In an accompanying editorial, Heaney (3) offers comments that might lead some readers to discount our findings and interpretation. He contends that opponents of the use of animal products “have had a disproportionate effect both on public consciousness and on the agenda of nutritional science itself,” and that it “would be surprising if the study had not been influenced to some extent by currents in the larger society.”
To allay the concerns of Journal readers, we offer a public opinion we published before having had any reason to suspect our article would be interpreted by anyone as having been unduly influenced by animal activist press:
By referring to the American diet as “protein-rich,” and linking dietary protein's acid yield to bone damage, [the article entitled] “Could Diet Attack Bones? It's a Beef About Meat” [(4)] might lead some readers to believe that Americans are eating too much protein. In fact, the protein content of American diets is below the evolutionary norm for humans, and therefore may be overall nutritionally suboptimal.
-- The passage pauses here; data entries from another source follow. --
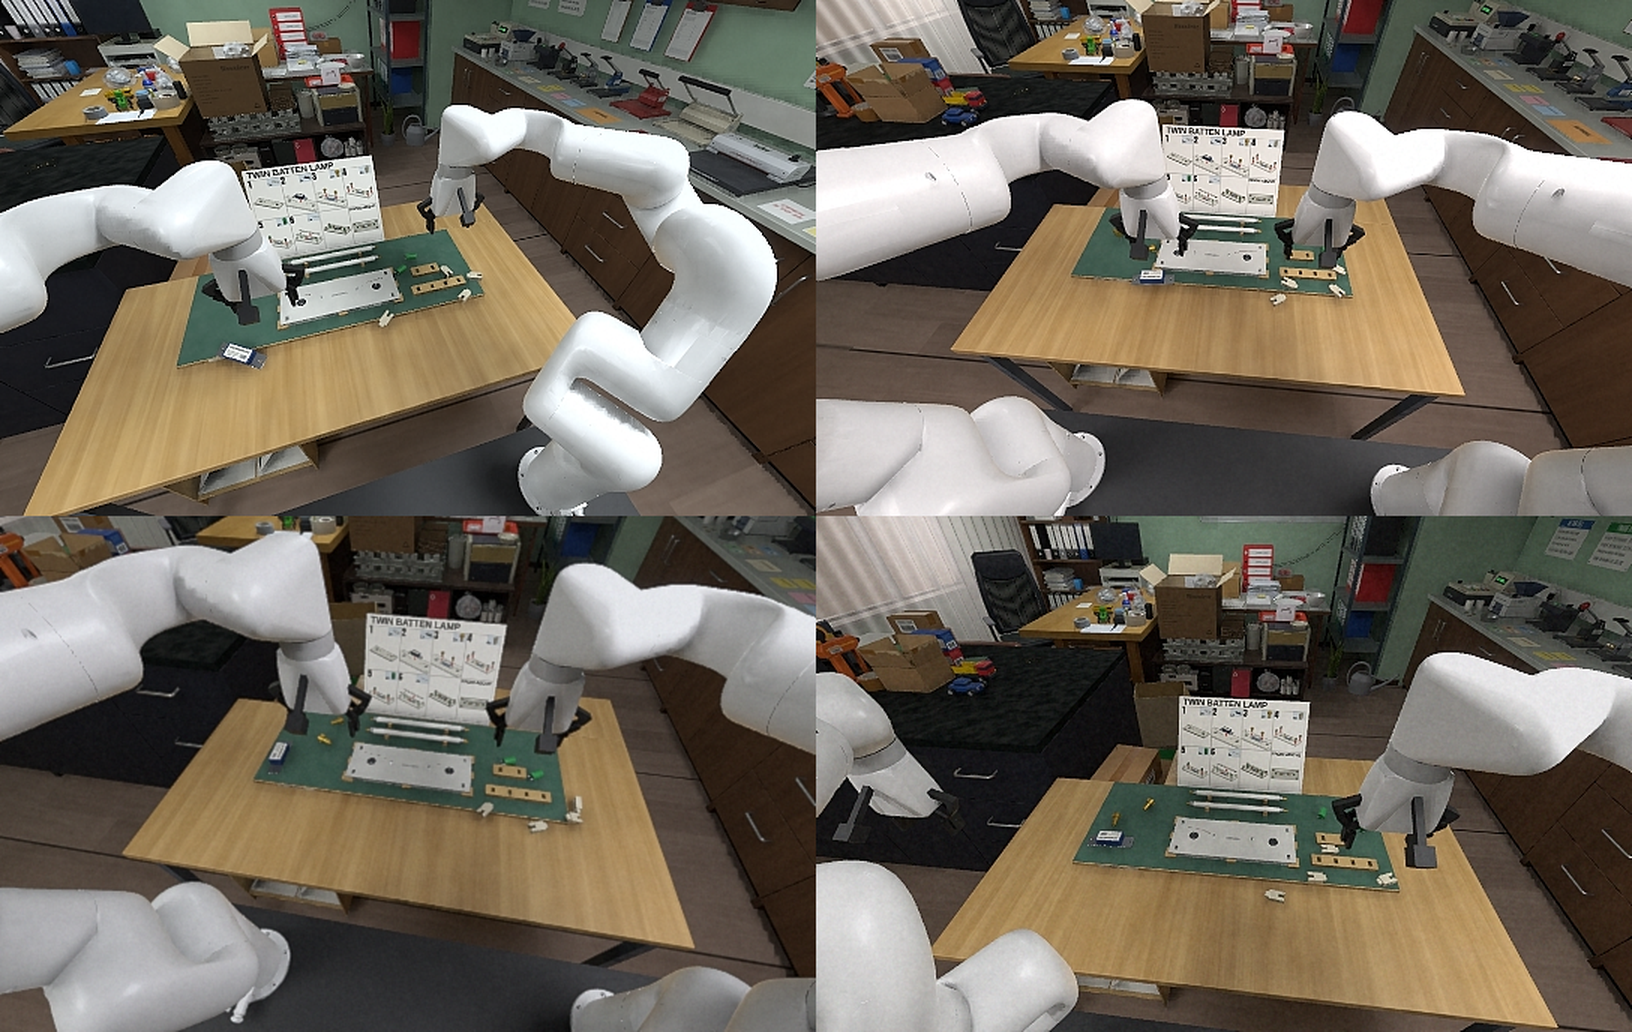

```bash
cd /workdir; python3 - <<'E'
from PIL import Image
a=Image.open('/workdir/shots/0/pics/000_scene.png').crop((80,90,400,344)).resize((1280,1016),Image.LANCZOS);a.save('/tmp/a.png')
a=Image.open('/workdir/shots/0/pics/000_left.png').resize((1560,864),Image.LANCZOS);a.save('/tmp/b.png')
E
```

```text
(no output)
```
For bone, the problem may not be too much acid from protein, but too little acid-neutralizing base from those types of plant foods that are rich in base, such as roots, tubers, fruits, and vegetable fruits and leaves. The plant foods that Americans eat most are cereal grains, such as wheat and rice, which are unusual plant foods in that they yield acid, not base. To boot, grains crowd out base-rich plant foods from the diet, helped in that by all those empty-calorie foods Americans eat, such as refined sugars and separated fats. In the acid attack on bone, the beef therefore is not so much with meat, as with grain and empty-calorie foods.